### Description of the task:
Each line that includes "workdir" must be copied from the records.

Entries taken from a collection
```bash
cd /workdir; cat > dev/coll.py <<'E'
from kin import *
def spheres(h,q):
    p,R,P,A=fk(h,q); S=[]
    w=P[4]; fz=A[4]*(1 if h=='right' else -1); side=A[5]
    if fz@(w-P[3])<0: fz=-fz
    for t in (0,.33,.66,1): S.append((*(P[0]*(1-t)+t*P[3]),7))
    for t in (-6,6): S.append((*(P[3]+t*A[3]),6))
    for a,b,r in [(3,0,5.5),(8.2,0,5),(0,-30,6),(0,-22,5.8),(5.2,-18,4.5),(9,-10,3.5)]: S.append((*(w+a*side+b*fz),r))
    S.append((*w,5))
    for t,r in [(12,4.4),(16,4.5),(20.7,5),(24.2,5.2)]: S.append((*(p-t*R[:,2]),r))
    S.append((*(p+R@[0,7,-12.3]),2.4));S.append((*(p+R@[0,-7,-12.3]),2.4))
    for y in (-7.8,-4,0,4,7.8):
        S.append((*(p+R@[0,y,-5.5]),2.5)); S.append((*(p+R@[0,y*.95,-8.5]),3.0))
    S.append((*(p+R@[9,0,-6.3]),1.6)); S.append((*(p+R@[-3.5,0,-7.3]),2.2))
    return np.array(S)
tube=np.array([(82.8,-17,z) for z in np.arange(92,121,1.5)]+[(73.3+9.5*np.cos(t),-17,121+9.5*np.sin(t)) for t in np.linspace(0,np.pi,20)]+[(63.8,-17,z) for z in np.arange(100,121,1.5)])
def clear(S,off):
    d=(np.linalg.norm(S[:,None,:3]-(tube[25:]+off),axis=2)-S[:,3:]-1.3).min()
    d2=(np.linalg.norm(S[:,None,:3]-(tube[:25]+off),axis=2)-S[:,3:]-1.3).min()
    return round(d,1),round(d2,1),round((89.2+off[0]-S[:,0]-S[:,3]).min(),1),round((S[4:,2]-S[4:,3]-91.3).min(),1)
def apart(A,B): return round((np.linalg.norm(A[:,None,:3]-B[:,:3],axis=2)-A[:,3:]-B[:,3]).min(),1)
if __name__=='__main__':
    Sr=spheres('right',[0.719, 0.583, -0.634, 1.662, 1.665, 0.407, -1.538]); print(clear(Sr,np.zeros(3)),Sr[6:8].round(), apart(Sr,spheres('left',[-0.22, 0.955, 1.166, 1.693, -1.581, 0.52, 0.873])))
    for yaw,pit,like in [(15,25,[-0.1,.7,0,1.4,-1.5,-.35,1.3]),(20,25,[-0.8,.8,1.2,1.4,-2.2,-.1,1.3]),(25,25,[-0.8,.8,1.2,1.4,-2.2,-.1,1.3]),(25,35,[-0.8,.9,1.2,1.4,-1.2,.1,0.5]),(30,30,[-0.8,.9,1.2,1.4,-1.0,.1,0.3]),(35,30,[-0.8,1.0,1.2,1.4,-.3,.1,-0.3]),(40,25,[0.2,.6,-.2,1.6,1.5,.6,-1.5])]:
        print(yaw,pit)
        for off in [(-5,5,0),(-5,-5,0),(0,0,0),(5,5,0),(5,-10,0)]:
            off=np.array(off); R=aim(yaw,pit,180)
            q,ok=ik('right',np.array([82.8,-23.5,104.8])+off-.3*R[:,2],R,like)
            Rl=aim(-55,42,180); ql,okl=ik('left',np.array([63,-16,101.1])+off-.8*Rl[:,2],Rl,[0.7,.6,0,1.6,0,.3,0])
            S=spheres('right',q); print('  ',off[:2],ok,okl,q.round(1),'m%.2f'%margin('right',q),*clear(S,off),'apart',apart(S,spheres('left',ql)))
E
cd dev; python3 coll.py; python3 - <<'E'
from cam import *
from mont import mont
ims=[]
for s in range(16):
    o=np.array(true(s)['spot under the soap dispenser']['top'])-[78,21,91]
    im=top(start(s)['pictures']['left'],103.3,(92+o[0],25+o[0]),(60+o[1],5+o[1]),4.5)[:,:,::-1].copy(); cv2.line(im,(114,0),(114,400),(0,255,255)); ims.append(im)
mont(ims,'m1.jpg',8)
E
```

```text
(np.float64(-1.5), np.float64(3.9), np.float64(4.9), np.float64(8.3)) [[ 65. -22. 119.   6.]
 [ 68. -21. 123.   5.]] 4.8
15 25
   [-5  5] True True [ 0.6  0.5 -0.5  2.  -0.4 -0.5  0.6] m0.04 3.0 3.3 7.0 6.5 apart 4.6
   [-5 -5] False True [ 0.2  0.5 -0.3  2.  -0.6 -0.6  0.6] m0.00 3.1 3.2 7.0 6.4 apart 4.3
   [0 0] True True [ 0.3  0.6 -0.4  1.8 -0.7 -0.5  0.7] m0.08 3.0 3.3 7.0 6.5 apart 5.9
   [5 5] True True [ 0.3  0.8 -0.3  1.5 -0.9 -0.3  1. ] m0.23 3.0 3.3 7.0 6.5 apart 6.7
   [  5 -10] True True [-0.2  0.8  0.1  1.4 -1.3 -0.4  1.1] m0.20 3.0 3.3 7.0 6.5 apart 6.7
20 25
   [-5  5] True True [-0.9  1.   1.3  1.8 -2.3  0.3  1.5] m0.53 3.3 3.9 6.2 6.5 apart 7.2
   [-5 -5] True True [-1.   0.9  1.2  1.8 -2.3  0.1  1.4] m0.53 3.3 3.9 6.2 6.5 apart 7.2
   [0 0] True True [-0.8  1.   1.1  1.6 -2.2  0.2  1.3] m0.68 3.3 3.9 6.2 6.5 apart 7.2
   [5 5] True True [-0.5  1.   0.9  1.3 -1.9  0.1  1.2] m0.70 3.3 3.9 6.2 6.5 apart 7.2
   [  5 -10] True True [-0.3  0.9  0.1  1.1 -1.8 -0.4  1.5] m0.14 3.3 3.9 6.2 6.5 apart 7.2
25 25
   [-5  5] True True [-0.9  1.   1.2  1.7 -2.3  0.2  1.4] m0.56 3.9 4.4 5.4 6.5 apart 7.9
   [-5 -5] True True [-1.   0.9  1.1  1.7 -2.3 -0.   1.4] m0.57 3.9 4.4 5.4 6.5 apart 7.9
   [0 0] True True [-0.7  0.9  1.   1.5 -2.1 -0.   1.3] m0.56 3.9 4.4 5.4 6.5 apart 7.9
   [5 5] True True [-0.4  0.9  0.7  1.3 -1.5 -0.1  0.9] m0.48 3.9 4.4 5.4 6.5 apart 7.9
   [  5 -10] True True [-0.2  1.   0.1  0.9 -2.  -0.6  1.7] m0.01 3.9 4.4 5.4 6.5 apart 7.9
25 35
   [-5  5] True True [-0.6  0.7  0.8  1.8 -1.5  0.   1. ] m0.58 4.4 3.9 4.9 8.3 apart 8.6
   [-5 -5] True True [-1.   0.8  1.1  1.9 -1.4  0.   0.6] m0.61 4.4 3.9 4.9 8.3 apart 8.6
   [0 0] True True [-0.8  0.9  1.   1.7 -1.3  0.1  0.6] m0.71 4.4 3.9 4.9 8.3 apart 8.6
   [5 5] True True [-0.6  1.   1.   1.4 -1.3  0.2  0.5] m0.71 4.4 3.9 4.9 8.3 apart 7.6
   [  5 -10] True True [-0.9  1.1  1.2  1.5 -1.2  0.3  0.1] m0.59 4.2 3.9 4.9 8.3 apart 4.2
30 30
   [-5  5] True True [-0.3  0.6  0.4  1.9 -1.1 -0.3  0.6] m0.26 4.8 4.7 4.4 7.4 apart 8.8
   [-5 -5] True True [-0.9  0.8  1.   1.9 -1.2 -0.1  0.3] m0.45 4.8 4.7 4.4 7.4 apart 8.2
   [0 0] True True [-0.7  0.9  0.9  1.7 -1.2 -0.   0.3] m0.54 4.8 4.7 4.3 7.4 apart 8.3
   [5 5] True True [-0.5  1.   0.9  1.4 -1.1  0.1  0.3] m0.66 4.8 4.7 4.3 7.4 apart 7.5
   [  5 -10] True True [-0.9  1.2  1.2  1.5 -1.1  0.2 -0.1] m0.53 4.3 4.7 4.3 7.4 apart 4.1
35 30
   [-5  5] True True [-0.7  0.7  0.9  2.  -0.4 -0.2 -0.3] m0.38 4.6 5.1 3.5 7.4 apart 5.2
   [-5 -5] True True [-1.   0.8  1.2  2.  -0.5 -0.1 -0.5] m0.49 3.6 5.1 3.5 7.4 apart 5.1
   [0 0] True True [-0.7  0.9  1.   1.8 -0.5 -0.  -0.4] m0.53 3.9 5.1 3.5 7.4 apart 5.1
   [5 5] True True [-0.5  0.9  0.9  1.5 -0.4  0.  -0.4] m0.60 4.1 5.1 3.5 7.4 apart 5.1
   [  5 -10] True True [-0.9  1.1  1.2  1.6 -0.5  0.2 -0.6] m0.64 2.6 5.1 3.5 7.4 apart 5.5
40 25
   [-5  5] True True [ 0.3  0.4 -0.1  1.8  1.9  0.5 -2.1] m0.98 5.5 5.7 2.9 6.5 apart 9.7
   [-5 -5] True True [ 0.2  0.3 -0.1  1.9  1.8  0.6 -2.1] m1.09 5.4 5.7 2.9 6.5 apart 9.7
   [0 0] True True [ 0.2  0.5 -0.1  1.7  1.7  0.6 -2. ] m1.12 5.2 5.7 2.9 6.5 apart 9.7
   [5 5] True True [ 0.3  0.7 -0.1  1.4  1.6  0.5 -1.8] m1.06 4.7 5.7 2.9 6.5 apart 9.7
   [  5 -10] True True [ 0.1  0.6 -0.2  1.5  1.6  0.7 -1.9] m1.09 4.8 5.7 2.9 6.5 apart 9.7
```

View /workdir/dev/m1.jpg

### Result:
cd /workdir; cat > dev/coll.py <<'E'
View /workdir/dev/m1.jpg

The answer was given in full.